Валя как раз проснулась и, увидев Анечку, просияла от радости, а та бросилась к ней, но обнять побоялась.
– Вот что, я оставлю вас ненадолго, пойду поговорю пока с врачом, если он еще не ушел. Да, вот телефон мобильный, осваивай пока. – Макс поцеловал Валю и вышел, а Анечка потрогала осторожно пальчиком повязку на руке и спросила.
– Мамочка, тебе больно.
– Нет, моя хорошая, уже не больно.
– А ты скоро поправишься?
– Скоро. Расскажи лучше, чем ты занимаешься.
– А со мной Мила занимается. Она очень добрая, а еще там дедушка Лева, он тоже добрый, они мне купили ночную рубашечку и уточку, чтобы в ванне плавала.
– Анечка, смотри, веди себя хорошо и не проси ничего покупать, поняла?
– Я и так ничего не прошу, они сами покупают, я не виновата. Мам, а мы сегодня в Москву приехали, и Мила все охала, что у ребенка ничего нет, а еще она сказала, что я вундеркинд. Это знаешь что? – Валя покачала головой. – Это особенный ребенок, поняла?
– Теперь поняла. Ты моя хорошая, особенная девочка. – Валя попыталась ее обнять.
– А Мила сказала, что сварит тебе вкусный супчик и куриные котлетки. Мам, а куриные котлетки вкусные?
– Наверное. Господи, какие они хорошие, заботятся о нас.
– Да, – тяжело вздохнула Анечка, – остались только мы с тобой, две горемыки сердешные.
Валя еле сдержала слезы и попыталась улыбнуться.
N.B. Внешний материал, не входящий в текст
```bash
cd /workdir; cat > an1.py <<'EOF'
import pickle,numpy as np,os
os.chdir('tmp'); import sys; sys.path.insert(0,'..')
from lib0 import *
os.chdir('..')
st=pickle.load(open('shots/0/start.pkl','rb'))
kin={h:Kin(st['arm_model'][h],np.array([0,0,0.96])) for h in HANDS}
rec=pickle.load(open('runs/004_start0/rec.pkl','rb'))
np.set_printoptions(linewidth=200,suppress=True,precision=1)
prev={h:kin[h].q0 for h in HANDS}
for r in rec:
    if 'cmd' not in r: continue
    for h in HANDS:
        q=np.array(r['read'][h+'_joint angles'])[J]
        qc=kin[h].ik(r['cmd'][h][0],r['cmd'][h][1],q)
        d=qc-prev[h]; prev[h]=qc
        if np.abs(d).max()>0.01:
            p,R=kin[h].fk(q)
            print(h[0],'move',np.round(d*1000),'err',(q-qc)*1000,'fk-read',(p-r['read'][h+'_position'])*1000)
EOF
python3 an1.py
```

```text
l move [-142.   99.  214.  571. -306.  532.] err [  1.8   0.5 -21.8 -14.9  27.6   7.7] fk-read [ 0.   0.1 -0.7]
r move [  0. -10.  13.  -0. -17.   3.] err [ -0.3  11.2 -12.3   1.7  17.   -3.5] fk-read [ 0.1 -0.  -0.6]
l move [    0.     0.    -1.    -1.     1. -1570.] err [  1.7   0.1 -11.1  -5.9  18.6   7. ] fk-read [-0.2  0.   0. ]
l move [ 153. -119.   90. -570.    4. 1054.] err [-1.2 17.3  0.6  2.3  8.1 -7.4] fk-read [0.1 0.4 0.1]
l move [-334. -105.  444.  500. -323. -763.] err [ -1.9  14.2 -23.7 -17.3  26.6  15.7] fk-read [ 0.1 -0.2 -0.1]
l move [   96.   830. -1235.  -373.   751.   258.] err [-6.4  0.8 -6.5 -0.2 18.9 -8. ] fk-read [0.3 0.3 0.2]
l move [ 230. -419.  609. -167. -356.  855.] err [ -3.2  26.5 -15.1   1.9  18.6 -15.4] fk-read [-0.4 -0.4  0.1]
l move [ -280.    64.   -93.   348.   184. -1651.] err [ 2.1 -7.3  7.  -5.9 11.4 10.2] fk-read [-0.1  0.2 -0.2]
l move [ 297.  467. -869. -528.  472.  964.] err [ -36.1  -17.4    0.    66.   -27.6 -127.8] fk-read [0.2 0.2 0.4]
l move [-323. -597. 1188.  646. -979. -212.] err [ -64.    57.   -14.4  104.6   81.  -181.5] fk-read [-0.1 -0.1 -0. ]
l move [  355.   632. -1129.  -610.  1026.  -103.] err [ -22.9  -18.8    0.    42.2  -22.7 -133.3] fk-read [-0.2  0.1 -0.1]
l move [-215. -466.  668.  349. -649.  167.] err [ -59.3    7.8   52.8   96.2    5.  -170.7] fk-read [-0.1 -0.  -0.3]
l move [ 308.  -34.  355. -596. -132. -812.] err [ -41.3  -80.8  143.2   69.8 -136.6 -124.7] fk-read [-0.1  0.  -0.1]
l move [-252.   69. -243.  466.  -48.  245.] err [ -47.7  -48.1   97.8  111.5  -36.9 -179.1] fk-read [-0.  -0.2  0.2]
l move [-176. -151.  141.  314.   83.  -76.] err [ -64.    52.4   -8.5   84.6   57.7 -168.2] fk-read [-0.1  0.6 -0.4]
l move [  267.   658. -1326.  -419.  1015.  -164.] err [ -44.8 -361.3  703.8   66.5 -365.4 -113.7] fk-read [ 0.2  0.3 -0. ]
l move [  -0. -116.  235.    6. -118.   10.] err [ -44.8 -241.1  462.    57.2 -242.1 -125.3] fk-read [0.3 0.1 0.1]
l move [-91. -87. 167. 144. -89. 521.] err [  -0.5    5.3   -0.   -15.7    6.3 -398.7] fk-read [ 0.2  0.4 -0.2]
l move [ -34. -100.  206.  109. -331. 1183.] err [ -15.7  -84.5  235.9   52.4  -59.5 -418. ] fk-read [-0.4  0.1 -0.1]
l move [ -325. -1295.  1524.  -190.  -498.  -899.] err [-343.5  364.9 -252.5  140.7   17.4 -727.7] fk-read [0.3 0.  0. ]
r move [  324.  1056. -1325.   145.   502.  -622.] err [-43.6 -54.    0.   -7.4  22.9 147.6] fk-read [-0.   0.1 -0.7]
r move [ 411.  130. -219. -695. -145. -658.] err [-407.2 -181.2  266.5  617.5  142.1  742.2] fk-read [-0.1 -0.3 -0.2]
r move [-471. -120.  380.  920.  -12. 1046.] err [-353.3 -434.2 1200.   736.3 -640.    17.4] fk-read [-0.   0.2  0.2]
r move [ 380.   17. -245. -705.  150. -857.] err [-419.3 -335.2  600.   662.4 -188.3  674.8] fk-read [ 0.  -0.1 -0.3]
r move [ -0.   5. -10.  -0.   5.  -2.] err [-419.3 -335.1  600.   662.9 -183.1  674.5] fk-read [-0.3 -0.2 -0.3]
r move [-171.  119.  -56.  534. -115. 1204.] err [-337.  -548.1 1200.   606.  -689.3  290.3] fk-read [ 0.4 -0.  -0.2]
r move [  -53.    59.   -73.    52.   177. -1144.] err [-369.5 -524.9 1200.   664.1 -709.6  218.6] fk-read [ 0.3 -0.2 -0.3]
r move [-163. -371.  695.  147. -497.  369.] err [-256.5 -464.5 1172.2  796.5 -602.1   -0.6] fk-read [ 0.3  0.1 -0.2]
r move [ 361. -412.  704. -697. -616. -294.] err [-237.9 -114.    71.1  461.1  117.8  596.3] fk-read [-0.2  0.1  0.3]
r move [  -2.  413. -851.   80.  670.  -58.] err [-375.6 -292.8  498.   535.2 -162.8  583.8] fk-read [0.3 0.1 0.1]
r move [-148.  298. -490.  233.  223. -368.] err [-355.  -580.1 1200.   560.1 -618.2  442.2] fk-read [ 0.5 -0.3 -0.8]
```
– Как это одни, а бабушка наша, Татьяна Ивановна. Макс обещал ее найти.
– А она что, прячется?
– Нет, это ее спрятали от нас.
– Это Митька противный, да?
– Да, доченька.
– Он плохой, я его не люблю. Он больше к нам не приедет?
– Нет, не приедет, не бойся… Только дом наш сгорел.
– Как сгорел? Как у кошки? Помнишь, тили-бом, тили-бом, загрелся кошкин дом.
– О, Анечка стихи читает? – Появился Макс. – Доктор сказал, что недельки через две тебя выпишут, а может и раньше. – Он присел рядом с Анечкой, она прижалась к нему, а он обнял ее и сказал – Ну вот, не было у меня девочек, а теперь целых две и кого больше люблю, даже не знаю.